The first item we (my son and I) uncovered was this picture:

This 5x7 print is on cardstock, so it's suitable for use as a postcard, or it could be framed as wall art.  The original pastel drawing was done by Mary, and it shows some of the produce from her own garden.

Next up, this two-pack of jellies adorned with a small stirring spoon.

Jenkins Jellies specializes in "pepper jellies with a REAL KICK!"  Their jellies are made in small batches with fresh ingredients. no preservatives, and no artificial ingredients.  The jar on the left is Hell Fire Pepper Jelly, the company's original and best selling jelly.  It's made with seven fresh hot and sweet peppers, and it's described as "sweet-n-savory."  The jar on the right is Guava Brava Pepper Jelly, which combines Hell Fire with the flavor of guava.

I had to try these so I could tell you about them.  For each I tasted it straight from the jar and I put a little, maybe half a teaspoon, on a tortilla chip.  (I didn't have any saltines or other mild-flavored crackers.)

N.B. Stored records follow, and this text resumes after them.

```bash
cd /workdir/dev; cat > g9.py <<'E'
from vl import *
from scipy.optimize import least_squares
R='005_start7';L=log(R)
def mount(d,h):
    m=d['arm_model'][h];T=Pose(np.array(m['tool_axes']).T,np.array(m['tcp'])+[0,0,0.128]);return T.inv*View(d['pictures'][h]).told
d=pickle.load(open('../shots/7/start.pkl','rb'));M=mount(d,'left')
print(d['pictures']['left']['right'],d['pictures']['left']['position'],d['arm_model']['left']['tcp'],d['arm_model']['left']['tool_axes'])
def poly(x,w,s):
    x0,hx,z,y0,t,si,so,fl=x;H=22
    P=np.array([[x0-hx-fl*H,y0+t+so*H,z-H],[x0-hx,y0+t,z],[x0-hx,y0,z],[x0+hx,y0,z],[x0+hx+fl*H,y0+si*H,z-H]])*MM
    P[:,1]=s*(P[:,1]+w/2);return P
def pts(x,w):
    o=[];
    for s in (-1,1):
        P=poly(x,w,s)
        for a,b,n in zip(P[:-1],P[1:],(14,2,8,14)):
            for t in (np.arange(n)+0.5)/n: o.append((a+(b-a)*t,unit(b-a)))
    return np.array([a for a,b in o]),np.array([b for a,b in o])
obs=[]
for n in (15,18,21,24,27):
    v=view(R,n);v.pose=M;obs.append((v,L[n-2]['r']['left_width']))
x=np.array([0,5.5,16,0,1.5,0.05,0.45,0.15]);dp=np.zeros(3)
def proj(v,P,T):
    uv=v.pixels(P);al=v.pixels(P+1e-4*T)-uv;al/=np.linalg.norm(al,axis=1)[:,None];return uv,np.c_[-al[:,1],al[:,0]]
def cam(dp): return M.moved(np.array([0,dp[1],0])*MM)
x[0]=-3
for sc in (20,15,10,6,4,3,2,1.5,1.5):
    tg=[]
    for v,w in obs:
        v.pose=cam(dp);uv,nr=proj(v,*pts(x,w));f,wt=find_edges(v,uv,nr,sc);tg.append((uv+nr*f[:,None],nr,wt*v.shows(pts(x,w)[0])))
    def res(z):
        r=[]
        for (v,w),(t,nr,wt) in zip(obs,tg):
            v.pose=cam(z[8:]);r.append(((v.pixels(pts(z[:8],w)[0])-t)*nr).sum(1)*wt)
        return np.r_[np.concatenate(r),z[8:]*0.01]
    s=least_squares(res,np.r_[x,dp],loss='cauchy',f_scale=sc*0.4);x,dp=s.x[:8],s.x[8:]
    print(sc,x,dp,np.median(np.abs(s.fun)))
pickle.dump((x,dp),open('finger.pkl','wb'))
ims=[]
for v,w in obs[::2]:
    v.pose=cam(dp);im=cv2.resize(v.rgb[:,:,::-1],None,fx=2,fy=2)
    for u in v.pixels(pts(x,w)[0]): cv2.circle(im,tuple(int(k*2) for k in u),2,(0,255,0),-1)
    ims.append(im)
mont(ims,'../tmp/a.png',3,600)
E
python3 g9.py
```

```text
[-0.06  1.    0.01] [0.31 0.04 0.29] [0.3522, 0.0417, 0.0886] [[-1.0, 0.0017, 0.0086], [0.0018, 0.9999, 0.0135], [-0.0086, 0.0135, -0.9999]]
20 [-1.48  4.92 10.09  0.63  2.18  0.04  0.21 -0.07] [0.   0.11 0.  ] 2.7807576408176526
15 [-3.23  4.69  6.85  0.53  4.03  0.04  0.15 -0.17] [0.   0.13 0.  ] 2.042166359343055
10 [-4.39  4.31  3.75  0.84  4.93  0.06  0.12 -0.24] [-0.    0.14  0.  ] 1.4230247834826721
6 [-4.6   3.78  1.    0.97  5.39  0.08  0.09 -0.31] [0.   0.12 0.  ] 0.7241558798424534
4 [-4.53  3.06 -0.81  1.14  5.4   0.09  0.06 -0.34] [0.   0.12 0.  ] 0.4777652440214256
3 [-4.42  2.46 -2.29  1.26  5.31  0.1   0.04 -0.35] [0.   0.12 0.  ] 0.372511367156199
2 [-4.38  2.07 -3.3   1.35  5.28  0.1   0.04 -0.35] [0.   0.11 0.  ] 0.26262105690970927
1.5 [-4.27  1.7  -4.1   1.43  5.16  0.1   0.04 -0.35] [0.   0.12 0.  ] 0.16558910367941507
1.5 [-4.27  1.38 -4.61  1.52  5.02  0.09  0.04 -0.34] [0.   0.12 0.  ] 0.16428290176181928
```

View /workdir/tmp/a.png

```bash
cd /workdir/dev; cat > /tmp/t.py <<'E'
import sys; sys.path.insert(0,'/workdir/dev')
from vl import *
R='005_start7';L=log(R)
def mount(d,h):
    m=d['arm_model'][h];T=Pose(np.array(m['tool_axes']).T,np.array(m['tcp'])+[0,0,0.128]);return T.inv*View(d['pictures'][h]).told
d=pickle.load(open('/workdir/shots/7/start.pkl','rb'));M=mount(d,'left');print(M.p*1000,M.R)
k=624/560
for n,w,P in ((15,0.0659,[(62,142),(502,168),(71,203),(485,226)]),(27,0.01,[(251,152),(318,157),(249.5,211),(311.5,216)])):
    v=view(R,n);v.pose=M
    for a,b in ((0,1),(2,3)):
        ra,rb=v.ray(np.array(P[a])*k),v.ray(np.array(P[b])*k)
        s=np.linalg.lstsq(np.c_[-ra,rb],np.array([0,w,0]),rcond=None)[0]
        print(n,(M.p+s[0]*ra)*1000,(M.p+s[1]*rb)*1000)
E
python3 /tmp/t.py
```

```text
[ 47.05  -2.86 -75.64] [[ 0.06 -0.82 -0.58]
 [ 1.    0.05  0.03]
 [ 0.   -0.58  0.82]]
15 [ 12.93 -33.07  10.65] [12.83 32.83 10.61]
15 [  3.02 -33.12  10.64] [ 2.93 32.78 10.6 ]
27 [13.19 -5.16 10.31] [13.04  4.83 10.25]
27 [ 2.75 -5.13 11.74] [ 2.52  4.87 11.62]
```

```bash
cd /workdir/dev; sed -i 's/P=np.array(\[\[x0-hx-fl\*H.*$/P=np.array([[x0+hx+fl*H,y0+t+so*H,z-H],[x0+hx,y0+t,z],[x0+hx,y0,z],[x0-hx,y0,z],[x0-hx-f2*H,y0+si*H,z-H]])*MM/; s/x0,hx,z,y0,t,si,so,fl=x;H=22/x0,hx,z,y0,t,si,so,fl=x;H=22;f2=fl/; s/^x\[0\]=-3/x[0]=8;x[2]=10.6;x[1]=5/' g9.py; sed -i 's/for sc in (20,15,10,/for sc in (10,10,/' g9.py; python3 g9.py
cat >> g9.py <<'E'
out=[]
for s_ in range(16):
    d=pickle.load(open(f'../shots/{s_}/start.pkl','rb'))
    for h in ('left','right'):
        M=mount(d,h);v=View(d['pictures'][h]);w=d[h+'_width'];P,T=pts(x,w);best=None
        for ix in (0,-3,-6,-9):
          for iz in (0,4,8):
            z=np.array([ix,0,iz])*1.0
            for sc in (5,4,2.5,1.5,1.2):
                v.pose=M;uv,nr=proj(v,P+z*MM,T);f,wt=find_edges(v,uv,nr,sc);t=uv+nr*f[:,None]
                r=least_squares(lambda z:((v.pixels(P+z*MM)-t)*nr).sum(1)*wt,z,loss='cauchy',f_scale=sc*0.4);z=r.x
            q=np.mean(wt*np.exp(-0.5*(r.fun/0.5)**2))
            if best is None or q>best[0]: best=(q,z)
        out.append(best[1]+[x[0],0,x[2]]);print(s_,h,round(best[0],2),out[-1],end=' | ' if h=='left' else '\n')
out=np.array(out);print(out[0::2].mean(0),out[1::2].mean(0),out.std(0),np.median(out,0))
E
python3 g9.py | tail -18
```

Hell Fire is definitely hot.  It has a little sweetness up front and a lot of heat in the middle and on the back side.  (Does that make sense?)  Even a few minutes after eating it, I could still feel the heat.  On the tortilla chip it was really, really good!  The flavors combine well (sweet, hot, AND salty!) and I'd just add a little bit of something creamy to offset the heat.  Maybe top some plain cream cheese with the jelly, or serve it with sour cream.  I wouldn't premix either of those, because it wouldn't look nearly as pretty.  This jelly could easily become an addiction.

Guava Brava does, as advertised, have more sweetness up front, and the heat wasn't as powerful.  It was good on the tortilla chip, but not quite as tasty as Hell Fire.  I think I'd rather have this on a plain cracker, maybe with a thin slice of cheese.

Sarah's Sea Salt is made by Coastal Goods, a small, family-run company that specializes in seasonings.  Sarah is one of the founders so I would imagine that Sarah's Sea Salt (Tuscan Salt) is named for her.  It's described as "a medium grain Mediterranean Sea Salt blended with a classic mix of dried Italian herbs, tomato flecks, lemon peel, and rosemary oil."  When I opened the jar, I got the aroma of rosemary and maybe thyme.  (I don't use thyme, so I'm not certain.)

I would have expected Sarah's Sea Salt to be mostly salt with some other flavors.  However, it looks like this ...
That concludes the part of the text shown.